US

West Point Dragged For Removing ‘Duty, Honor, Country’ From Mission Statement

(Photo by Spencer Platt/Getty Images)

Ilan Hulkower Contributor
Font Size:

The United States Military Academy — commonly known as West Point — caused an uproar after removing the phrase “Duty, Honor, And Country” from its mission statement, Newsweek reported Thursday.

Superintendent Lt. Gen. Steve Gilland recommended Monday in a letter that the statement be updated, as well as considerably lengthened.

The new suggested mission statement would be “To build, educate, train, and inspire the Corps of Cadets to be commissioned leaders of character committed to the Army Values and ready for a lifetime of service to the Army and Nation”, according to the superintendent’s letter. “Both the Secretary of the Army and Army Chief of Staff approved this recommendation,” Gilland added.
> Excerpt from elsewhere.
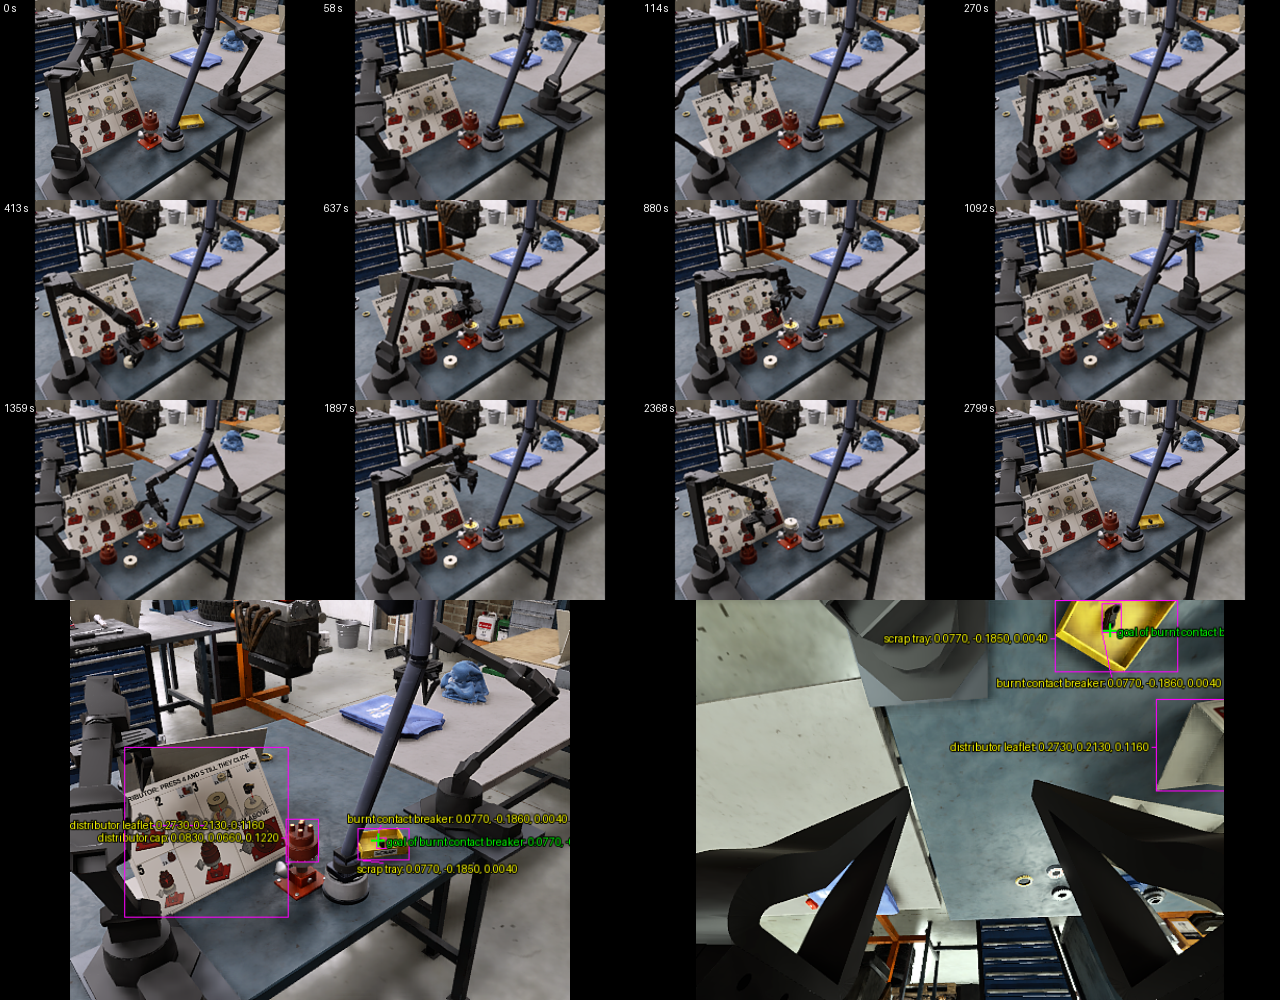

The old mission statement, first formally adopted by the Academy in 1998, is still “foundational to the United States Military Academy’s culture and will always remain our motto,”  Superintendent Lt. Gen. Gilland assured the public in the letter. (RELATED: Supreme Court Declines To Block West Point’s Race-Based Admissions Program)

The phrase “Duty, Honor, Country” comes from a farewell address that retired Gen. Douglas MacArthur delivered to West Point cadets in 1962, Newsweek noted.

The reaction to the change was largely negative.

Wow! #WestPoint announcing they’ve gone full globalist. Purposely tanking recruitment of young Americans patriots to make room for the illegal mercenaries,” Rachel Campos-Duffy, a Fox News co-host, tweeted.

“Old and busted motto: ‘Duty, Honor, Country’ New motto: ‘Diversity, Inclusion, Equity,'” another user posted in response to a Tuesday post by the military academy.

“Fire whoever removed your motto. This is why people don’t want to join. Even legacies don’t want to join because it’s not the same, and you’re making it worse. As a retired vet, generations of my family served, and it stops at my children,” wrote another.

The MacArthur Society of West Point Graduates, which advocates for “a return to traditional West Point Principles” said in a statement that “progressive ideology is eroding away at West Point and doing so in a slow but methodical march, co-opting our good intentions through the specter of cultural Marxism,” according to The Washington Times.

West Point received 12,589 applications to join its class of 2026, a drop of around 10 percent from the previous year. The academy typically accepts around 1,300 cadets per year.